I force a smile and say, “Thank you.” But all I can focus on is the football stadium gleaming outside Mrs. Rice’s office window. Sweeping. Enormous. Empty. Baking in the morning sun. I went to a game my freshman year and cheered on the Yellow Jackets with all the other Rambling Wrecks. But after that, I got too immersed in my studies to cheer on anything but my grades. And just like the band’s snapping snare drum then, my heart beats triple time now. Mrs. Rice didn’t call me in to here to pat me on the back for my grades.
“As you may have heard, Sita,” she says, and I brace myself, “we’ve been having some . . . difficulties placing students into jobs after graduation.”
If this were a contest of euphemisms, she’d win the grand prize. By “difficulties” Mrs. Rice means that—according to a study commissioned by the U.S. Congressional Budget Office—ninety-four percent of students graduating with computer science bachelor degrees were unable to find employment last year. Their jobs were replaced by high-level AIs, programs that could build code for a hundredth of the price of a human employee. This year—though the numbers aren’t totaled yet—is shaping up to be far worse. “Yes,” I tell her, “I’ve heard some things.”
“Well, then, Sita,” she says, haltingly, “Have you considered what you’ll do when you graduate from Tech in two months? What are your plans?”
My breath catches in my throat as I gaze out the window again, at the thousands of plastic stadium seats cracking in the superheated air. It’s supposed to break 100 for the fifth time this month, and it’s only April. “My brother has severe mental and physical disabilities,” I say. “I was hoping to work for a company that designs software tools to facilitate occupational therapists’ work with developmentally and physically disabled children.”

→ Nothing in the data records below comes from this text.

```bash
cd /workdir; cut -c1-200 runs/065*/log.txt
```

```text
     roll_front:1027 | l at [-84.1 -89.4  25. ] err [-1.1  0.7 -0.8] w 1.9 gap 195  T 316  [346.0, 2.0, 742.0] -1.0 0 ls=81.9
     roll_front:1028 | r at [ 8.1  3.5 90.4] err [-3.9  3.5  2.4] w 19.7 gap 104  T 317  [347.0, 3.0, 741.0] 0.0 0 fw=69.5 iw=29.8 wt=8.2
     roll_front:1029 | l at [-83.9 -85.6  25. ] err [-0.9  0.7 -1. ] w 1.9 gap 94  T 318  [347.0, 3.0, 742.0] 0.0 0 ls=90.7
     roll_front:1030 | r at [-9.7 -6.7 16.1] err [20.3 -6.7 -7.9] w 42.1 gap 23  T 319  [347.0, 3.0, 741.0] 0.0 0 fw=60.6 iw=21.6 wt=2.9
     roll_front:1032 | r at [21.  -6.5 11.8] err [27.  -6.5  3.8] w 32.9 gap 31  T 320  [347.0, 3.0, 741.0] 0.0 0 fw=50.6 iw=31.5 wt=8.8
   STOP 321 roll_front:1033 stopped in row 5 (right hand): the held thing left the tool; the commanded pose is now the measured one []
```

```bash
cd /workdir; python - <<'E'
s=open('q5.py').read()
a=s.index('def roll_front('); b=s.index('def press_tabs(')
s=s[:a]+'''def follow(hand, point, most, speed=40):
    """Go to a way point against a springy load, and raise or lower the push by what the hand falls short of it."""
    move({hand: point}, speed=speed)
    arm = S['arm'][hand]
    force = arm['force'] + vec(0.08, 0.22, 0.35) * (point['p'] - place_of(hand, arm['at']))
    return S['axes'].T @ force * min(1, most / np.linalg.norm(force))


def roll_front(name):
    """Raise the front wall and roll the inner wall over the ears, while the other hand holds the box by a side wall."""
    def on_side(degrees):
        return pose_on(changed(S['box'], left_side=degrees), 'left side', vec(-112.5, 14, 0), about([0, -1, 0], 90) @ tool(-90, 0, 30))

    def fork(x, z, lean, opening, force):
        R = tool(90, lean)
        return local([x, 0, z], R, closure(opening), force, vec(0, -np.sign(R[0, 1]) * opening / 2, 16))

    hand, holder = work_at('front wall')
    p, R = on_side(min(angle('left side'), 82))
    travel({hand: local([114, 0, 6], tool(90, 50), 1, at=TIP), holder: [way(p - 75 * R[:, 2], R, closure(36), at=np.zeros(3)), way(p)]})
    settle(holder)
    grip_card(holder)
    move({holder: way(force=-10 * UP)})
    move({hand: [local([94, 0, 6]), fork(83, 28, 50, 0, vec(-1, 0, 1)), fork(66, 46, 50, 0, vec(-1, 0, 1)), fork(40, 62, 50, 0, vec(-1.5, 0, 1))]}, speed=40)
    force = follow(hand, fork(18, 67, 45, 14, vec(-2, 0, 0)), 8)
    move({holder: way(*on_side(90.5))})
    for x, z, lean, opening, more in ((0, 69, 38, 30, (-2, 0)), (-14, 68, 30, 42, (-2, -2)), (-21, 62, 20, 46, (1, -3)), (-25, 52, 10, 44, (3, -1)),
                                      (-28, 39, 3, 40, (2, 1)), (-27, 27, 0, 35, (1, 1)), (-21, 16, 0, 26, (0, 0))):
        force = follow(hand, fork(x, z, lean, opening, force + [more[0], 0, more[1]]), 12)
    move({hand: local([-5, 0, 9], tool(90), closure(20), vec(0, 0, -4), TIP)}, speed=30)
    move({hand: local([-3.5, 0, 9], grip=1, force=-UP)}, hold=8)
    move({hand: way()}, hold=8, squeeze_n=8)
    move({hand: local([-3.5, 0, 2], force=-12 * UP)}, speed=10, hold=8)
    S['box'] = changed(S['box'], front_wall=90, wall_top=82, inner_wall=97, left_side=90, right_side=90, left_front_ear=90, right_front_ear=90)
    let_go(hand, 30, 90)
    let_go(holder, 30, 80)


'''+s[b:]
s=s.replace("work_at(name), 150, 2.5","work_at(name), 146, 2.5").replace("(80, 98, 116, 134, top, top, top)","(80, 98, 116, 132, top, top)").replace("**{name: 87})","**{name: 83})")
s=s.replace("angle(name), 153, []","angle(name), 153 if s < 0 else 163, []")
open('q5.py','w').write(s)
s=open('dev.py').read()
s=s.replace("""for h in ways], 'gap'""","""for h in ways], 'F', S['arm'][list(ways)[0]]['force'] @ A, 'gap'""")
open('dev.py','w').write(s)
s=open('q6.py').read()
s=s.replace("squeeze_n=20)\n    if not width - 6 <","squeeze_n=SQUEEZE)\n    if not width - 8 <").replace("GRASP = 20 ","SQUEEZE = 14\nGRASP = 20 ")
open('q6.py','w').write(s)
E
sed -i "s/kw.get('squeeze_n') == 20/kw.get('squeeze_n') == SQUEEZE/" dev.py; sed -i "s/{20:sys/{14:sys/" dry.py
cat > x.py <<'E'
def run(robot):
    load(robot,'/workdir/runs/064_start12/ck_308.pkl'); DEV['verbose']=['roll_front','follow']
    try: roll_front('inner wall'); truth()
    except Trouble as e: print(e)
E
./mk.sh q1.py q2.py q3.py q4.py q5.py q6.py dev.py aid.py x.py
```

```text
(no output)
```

Mrs. Rice frowns, the same frown I’ve seen on a thousand empathetic faces when I tell them of my brother, when they imagine the hardships all of us, but especially Miguel, have endured. “That’s very admirable, Sita. But with things as they are, such a career path may not be possible anymore.” What Mrs. Rice means is that with a five-minute download and a half-dozen mouse clicks, an AI can do what it took me four years and two hundred thousand dollars to learn.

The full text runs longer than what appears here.